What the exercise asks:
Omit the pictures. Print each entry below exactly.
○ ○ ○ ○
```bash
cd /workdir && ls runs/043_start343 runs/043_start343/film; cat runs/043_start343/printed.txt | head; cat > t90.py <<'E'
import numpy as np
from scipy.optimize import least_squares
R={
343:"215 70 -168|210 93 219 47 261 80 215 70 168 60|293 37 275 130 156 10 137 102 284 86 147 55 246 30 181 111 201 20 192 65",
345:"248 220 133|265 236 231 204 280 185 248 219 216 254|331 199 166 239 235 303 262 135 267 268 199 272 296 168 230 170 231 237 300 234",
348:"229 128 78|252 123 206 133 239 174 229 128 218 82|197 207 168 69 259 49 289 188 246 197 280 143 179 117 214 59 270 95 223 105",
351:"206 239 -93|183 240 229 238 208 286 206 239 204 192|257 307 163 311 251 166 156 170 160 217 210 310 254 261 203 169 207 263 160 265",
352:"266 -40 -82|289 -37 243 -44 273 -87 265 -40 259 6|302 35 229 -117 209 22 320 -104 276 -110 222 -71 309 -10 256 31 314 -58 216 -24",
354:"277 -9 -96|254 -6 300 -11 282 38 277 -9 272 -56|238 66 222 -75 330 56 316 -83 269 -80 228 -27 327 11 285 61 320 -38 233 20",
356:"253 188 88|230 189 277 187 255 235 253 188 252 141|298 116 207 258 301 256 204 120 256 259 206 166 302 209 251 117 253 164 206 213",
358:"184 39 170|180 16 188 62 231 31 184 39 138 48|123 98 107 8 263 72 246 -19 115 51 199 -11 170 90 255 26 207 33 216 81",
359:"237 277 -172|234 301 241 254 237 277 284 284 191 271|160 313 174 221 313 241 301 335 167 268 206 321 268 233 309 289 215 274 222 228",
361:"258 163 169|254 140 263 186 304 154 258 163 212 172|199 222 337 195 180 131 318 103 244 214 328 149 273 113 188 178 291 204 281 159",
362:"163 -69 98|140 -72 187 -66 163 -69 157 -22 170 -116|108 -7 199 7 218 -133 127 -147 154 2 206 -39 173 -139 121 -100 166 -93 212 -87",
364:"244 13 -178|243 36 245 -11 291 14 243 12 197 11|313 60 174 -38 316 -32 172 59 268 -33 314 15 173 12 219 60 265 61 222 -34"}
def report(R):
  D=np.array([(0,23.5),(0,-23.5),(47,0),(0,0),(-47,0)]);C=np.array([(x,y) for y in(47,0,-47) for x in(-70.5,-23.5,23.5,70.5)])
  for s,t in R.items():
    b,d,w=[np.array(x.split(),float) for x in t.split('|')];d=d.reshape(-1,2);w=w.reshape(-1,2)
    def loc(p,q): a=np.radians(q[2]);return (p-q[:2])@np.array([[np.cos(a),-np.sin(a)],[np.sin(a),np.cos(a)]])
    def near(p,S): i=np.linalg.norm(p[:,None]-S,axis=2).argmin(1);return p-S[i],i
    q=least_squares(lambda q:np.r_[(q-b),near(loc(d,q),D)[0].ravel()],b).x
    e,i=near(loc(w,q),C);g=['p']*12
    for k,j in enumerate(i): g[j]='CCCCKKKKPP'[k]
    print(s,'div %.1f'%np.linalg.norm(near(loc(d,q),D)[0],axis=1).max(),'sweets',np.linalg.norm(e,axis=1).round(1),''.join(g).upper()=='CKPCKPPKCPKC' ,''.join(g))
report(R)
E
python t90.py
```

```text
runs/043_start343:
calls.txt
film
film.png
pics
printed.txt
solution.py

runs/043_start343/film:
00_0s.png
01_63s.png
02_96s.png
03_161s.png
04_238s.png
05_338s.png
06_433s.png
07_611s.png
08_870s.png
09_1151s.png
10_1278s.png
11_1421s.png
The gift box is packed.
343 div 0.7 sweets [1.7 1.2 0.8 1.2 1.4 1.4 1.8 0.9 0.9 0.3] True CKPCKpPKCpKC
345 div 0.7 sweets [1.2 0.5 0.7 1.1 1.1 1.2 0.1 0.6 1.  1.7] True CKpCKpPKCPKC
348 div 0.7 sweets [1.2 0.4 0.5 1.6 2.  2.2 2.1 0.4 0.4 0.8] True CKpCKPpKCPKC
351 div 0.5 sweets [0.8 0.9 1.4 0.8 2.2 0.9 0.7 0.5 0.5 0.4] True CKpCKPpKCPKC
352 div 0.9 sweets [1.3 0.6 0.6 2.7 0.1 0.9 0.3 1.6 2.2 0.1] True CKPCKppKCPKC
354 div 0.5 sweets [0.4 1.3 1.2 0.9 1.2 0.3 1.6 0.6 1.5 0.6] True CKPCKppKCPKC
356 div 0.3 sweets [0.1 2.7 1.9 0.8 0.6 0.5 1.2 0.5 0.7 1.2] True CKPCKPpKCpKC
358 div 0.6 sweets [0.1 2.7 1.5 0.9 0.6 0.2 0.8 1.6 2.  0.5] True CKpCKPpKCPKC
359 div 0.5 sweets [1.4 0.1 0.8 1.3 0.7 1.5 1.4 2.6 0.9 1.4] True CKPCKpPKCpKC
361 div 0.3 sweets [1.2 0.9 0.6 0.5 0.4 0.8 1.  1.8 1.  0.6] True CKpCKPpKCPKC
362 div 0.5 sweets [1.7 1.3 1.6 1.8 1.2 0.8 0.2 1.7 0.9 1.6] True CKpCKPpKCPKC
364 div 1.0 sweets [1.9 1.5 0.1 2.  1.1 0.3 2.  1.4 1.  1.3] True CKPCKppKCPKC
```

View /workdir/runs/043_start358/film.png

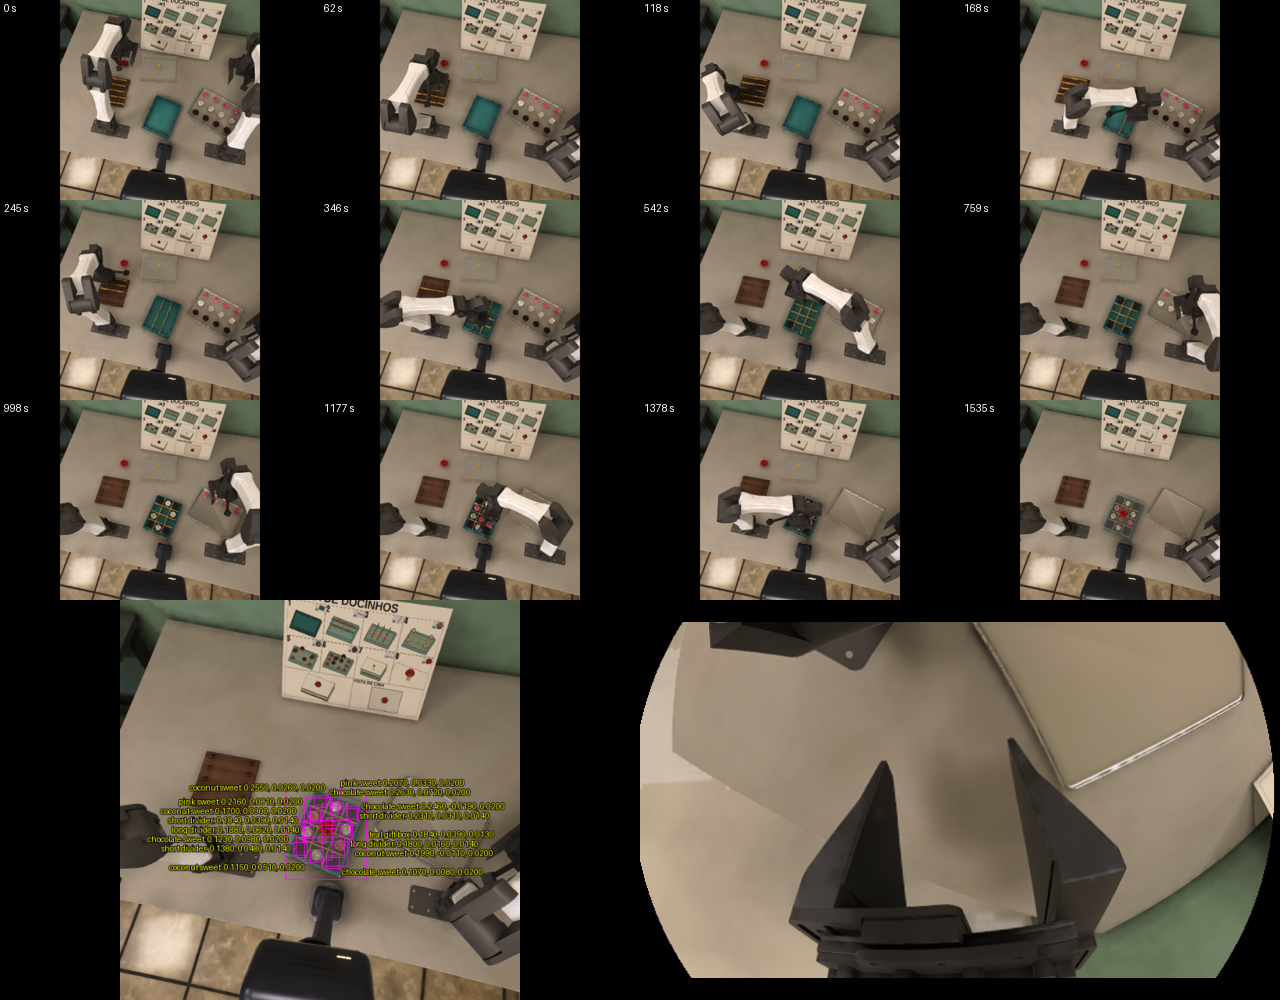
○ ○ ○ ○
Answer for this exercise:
```bash
cd /workdir && ls runs/043_start343 runs/043_start343/film; cat runs/043_start343/printed.txt | head; cat > t90.py <<'E'
import numpy as np
from scipy.optimize import least_squares
R={
343:"215 70 -168|210 93 219 47 261 80 215 70 168 60|293 37 275 130 156 10 137 102 284 86 147 55 246 30 181 111 201 20 192 65",
345:"248 220 133|265 236 231 204 280 185 248 219 216 254|331 199 166 239 235 303 262 135 267 268 199 272 296 168 230 170 231 237 300 234",
348:"229 128 78|252 123 206 133 239 174 229 128 218 82|197 207 168 69 259 49 289 188 246 197 280 143 179 117 214 59 270 95 223 105",
351:"206 239 -93|183 240 229 238 208 286 206 239 204 192|257 307 163 311 251 166 156 170 160 217 210 310 254 261 203 169 207 263 160 265",
352:"266 -40 -82|289 -37 243 -44 273 -87 265 -40 259 6|302 35 229 -117 209 22 320 -104 276 -110 222 -71 309 -10 256 31 314 -58 216 -24",
354:"277 -9 -96|254 -6 300 -11 282 38 277 -9 272 -56|238 66 222 -75 330 56 316 -83 269 -80 228 -27 327 11 285 61 320 -38 233 20",
356:"253 188 88|230 189 277 187 255 235 253 188 252 141|298 116 207 258 301 256 204 120 256 259 206 166 302 209 251 117 253 164 206 213",
358:"184 39 170|180 16 188 62 231 31 184 39 138 48|123 98 107 8 263 72 246 -19 115 51 199 -11 170 90 255 26 207 33 216 81",
359:"237 277 -172|234 301 241 254 237 277 284 284 191 271|160 313 174 221 313 241 301 335 167 268 206 321 268 233 309 289 215 274 222 228",
361:"258 163 169|254 140 263 186 304 154 258 163 212 172|199 222 337 195 180 131 318 103 244 214 328 149 273 113 188 178 291 204 281 159",
362:"163 -69 98|140 -72 187 -66 163 -69 157 -22 170 -116|108 -7 199 7 218 -133 127 -147 154 2 206 -39 173 -139 121 -100 166 -93 212 -87",
364:"244 13 -178|243 36 245 -11 291 14 243 12 197 11|313 60 174 -38 316 -32 172 59 268 -33 314 15 173 12 219 60 265 61 222 -34"}
def report(R):
  D=np.array([(0,23.5),(0,-23.5),(47,0),(0,0),(-47,0)]);C=np.array([(x,y) for y in(47,0,-47) for x in(-70.5,-23.5,23.5,70.5)])
  for s,t in R.items():
    b,d,w=[np.array(x.split(),float) for x in t.split('|')];d=d.reshape(-1,2);w=w.reshape(-1,2)
    def loc(p,q): a=np.radians(q[2]);return (p-q[:2])@np.array([[np.cos(a),-np.sin(a)],[np.sin(a),np.cos(a)]])
    def near(p,S): i=np.linalg.norm(p[:,None]-S,axis=2).argmin(1);return p-S[i],i
    q=least_squares(lambda q:np.r_[(q-b),near(loc(d,q),D)[0].ravel()],b).x
    e,i=near(loc(w,q),C);g=['p']*12
    for k,j in enumerate(i): g[j]='CCCCKKKKPP'[k]
    print(s,'div %.1f'%np.linalg.norm(near(loc(d,q),D)[0],axis=1).max(),'sweets',np.linalg.norm(e,axis=1).round(1),''.join(g).upper()=='CKPCKPPKCPKC' ,''.join(g))
report(R)
E
python t90.py
```

```text
runs/043_start343:
calls.txt
film
film.png
pics
printed.txt
solution.py

runs/043_start343/film:
00_0s.png
01_63s.png
02_96s.png
03_161s.png
04_238s.png
05_338s.png
06_433s.png
07_611s.png
08_870s.png
09_1151s.png
10_1278s.png
11_1421s.png
The gift box is packed.
343 div 0.7 sweets [1.7 1.2 0.8 1.2 1.4 1.4 1.8 0.9 0.9 0.3] True CKPCKpPKCpKC
345 div 0.7 sweets [1.2 0.5 0.7 1.1 1.1 1.2 0.1 0.6 1.  1.7] True CKpCKpPKCPKC
348 div 0.7 sweets [1.2 0.4 0.5 1.6 2.  2.2 2.1 0.4 0.4 0.8] True CKpCKPpKCPKC
351 div 0.5 sweets [0.8 0.9 1.4 0.8 2.2 0.9 0.7 0.5 0.5 0.4] True CKpCKPpKCPKC
352 div 0.9 sweets [1.3 0.6 0.6 2.7 0.1 0.9 0.3 1.6 2.2 0.1] True CKPCKppKCPKC
354 div 0.5 sweets [0.4 1.3 1.2 0.9 1.2 0.3 1.6 0.6 1.5 0.6] True CKPCKppKCPKC
356 div 0.3 sweets [0.1 2.7 1.9 0.8 0.6 0.5 1.2 0.5 0.7 1.2] True CKPCKPpKCpKC
358 div 0.6 sweets [0.1 2.7 1.5 0.9 0.6 0.2 0.8 1.6 2.  0.5] True CKpCKPpKCPKC
359 div 0.5 sweets [1.4 0.1 0.8 1.3 0.7 1.5 1.4 2.6 0.9 1.4] True CKPCKpPKCpKC
361 div 0.3 sweets [1.2 0.9 0.6 0.5 0.4 0.8 1.  1.8 1.  0.6] True CKpCKPpKCPKC
362 div 0.5 sweets [1.7 1.3 1.6 1.8 1.2 0.8 0.2 1.7 0.9 1.6] True CKpCKPpKCPKC
364 div 1.0 sweets [1.9 1.5 0.1 2.  1.1 0.3 2.  1.4 1.  1.3] True CKPCKppKCPKC
```

View /workdir/runs/043_start358/film.png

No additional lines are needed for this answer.